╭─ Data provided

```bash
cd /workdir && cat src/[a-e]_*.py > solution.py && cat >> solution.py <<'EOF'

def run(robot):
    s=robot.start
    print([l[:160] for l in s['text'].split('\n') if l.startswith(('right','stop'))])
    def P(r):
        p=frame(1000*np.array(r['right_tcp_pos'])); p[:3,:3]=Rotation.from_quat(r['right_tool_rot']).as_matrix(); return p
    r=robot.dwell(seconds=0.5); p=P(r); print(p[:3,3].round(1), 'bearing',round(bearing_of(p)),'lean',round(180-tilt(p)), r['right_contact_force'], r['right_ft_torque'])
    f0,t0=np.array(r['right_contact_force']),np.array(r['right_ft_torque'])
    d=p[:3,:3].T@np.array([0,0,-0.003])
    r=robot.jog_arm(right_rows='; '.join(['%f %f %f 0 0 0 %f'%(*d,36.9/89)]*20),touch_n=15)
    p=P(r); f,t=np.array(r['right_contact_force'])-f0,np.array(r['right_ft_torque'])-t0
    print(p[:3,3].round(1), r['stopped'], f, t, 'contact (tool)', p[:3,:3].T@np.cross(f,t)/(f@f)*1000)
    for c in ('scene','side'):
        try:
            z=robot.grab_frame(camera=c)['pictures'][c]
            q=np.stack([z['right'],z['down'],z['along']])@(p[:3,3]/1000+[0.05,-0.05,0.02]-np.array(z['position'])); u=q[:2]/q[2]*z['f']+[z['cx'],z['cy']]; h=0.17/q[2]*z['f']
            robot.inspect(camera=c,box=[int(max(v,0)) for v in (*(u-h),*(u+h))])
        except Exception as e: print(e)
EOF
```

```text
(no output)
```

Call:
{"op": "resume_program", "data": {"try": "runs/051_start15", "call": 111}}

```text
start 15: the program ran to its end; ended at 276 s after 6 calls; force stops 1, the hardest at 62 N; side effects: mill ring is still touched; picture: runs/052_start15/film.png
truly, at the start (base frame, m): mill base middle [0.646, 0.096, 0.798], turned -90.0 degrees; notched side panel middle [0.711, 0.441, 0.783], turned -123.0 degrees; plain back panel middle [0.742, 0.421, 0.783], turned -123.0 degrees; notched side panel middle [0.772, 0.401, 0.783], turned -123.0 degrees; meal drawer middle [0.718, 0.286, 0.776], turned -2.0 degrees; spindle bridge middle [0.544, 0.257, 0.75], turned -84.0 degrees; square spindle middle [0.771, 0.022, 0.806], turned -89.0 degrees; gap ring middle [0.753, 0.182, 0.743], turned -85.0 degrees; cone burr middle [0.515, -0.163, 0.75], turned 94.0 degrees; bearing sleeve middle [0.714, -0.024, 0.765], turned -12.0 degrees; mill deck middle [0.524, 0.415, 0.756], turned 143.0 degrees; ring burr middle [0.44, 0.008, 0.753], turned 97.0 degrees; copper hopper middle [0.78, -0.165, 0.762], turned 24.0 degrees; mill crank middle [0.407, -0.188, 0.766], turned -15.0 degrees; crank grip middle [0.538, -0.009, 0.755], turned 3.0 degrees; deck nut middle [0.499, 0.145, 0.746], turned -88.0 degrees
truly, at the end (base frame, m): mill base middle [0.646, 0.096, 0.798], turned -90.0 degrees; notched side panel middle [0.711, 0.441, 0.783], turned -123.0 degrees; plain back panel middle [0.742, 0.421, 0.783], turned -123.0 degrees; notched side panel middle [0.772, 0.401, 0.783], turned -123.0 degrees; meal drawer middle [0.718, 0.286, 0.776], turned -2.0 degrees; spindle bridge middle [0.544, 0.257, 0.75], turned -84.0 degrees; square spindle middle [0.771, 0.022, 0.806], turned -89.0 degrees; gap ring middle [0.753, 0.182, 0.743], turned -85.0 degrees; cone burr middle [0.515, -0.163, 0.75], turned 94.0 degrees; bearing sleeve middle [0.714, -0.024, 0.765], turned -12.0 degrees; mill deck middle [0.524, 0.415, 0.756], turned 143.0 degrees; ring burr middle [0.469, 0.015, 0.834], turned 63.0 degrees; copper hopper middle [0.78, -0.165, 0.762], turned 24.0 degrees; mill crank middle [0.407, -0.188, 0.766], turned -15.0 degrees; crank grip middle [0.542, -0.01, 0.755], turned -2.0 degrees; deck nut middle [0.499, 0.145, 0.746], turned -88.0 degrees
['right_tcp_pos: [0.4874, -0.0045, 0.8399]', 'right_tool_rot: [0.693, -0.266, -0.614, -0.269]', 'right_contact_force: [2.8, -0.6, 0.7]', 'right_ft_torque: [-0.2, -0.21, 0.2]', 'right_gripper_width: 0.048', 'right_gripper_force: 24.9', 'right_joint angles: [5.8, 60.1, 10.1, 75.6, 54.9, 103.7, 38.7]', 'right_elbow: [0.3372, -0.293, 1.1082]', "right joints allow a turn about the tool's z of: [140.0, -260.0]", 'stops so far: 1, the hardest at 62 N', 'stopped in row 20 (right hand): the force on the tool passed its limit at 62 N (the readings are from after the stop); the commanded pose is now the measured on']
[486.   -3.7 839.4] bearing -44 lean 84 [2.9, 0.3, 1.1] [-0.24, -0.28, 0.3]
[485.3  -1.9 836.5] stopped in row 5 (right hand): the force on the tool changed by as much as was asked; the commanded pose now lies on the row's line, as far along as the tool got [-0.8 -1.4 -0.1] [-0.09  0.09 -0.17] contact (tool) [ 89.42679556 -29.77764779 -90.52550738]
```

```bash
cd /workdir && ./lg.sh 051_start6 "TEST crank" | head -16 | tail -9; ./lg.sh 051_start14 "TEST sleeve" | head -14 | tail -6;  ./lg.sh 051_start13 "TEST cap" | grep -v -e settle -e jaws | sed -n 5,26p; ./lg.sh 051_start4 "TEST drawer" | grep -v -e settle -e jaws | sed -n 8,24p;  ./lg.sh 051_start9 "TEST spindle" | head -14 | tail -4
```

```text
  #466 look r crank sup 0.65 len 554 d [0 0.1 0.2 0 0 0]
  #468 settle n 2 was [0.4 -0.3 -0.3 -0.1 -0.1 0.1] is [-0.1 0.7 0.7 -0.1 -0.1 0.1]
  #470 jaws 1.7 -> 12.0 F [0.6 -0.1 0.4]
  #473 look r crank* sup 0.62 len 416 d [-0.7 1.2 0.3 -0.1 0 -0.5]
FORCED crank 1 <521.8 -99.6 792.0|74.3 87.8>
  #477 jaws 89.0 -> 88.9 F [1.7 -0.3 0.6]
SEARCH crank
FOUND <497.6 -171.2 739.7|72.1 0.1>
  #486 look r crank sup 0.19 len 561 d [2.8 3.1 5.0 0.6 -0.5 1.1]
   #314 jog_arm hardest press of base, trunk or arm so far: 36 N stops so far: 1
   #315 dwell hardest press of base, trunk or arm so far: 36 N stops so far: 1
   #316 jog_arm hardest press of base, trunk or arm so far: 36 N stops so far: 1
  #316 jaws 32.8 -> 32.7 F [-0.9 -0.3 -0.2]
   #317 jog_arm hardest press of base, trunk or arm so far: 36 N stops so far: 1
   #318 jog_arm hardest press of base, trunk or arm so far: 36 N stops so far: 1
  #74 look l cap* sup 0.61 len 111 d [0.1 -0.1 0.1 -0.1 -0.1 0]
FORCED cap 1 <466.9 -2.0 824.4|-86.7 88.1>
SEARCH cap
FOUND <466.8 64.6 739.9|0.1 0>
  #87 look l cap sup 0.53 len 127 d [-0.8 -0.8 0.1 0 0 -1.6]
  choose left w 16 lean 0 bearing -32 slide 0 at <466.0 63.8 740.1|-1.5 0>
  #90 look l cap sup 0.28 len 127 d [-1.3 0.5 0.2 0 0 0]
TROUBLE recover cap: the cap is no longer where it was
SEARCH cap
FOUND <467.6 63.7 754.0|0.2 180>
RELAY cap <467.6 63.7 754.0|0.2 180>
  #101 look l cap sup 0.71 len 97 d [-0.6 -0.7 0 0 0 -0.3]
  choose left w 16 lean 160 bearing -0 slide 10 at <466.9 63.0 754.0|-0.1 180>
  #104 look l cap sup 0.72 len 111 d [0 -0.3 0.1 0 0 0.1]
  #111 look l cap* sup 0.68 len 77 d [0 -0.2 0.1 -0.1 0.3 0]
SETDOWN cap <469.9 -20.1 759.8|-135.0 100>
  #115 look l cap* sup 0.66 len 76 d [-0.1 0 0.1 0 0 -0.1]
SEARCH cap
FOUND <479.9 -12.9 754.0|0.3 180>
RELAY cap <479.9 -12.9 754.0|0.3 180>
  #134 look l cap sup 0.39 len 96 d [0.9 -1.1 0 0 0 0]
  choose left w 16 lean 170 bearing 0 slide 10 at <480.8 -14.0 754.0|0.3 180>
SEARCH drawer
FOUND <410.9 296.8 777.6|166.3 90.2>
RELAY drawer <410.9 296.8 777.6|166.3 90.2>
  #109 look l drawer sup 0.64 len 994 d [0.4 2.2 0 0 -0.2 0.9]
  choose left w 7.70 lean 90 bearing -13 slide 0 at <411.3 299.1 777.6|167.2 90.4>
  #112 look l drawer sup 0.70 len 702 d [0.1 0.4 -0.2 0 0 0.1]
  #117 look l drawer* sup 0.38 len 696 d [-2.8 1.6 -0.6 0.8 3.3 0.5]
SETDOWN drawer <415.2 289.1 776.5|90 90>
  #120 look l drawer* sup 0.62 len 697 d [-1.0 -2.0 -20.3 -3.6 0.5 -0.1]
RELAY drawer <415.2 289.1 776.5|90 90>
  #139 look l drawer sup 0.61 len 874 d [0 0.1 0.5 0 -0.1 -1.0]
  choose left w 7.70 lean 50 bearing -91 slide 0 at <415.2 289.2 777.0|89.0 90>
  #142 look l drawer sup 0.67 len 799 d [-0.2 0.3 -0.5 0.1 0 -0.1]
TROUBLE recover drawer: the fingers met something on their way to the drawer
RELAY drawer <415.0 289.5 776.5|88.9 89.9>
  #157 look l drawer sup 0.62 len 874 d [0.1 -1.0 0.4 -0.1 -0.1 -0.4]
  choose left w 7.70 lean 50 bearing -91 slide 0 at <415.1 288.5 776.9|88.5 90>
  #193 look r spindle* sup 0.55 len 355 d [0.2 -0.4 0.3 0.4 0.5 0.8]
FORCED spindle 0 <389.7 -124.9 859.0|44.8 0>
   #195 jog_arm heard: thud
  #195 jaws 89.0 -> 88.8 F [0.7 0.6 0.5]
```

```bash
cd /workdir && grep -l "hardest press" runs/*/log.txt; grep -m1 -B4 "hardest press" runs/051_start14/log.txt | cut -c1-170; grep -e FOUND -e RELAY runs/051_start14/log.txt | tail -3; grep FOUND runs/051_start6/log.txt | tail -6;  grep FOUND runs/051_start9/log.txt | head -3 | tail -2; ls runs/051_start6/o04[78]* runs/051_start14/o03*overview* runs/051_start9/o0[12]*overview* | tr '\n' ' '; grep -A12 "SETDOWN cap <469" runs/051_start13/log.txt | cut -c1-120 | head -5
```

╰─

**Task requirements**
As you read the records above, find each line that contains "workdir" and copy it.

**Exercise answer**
cd /workdir && cat src/[a-e]_*.py > solution.py && cat >> solution.py <<'EOF'
cd /workdir && ./lg.sh 051_start6 "TEST crank" | head -16 | tail -9; ./lg.sh 051_start14 "TEST sleeve" | head -14 | tail -6;  ./lg.sh 051_start13 "TEST cap" | grep -v -e settle -e jaws | sed -n 5,26p; ./lg.sh 051_start4 "TEST drawer" | grep -v -e settle -e jaws | sed -n 8,24p;  ./lg.sh 051_start9 "TEST spindle" | head -14 | tail -4
cd /workdir && grep -l "hardest press" runs/*/log.txt; grep -m1 -B4 "hardest press" runs/051_start14/log.txt | cut -c1-170; grep -e FOUND -e RELAY runs/051_start14/log.txt | tail -3; grep FOUND runs/051_start6/log.txt | tail -6;  grep FOUND runs/051_start9/log.txt | head -3 | tail -2; ls runs/051_start6/o04[78]* runs/051_start14/o03*overview* runs/051_start9/o0[12]*overview* | tr '\n' ' '; grep -A12 "SETDOWN cap <469" runs/051_start13/log.txt | cut -c1-120 | head -5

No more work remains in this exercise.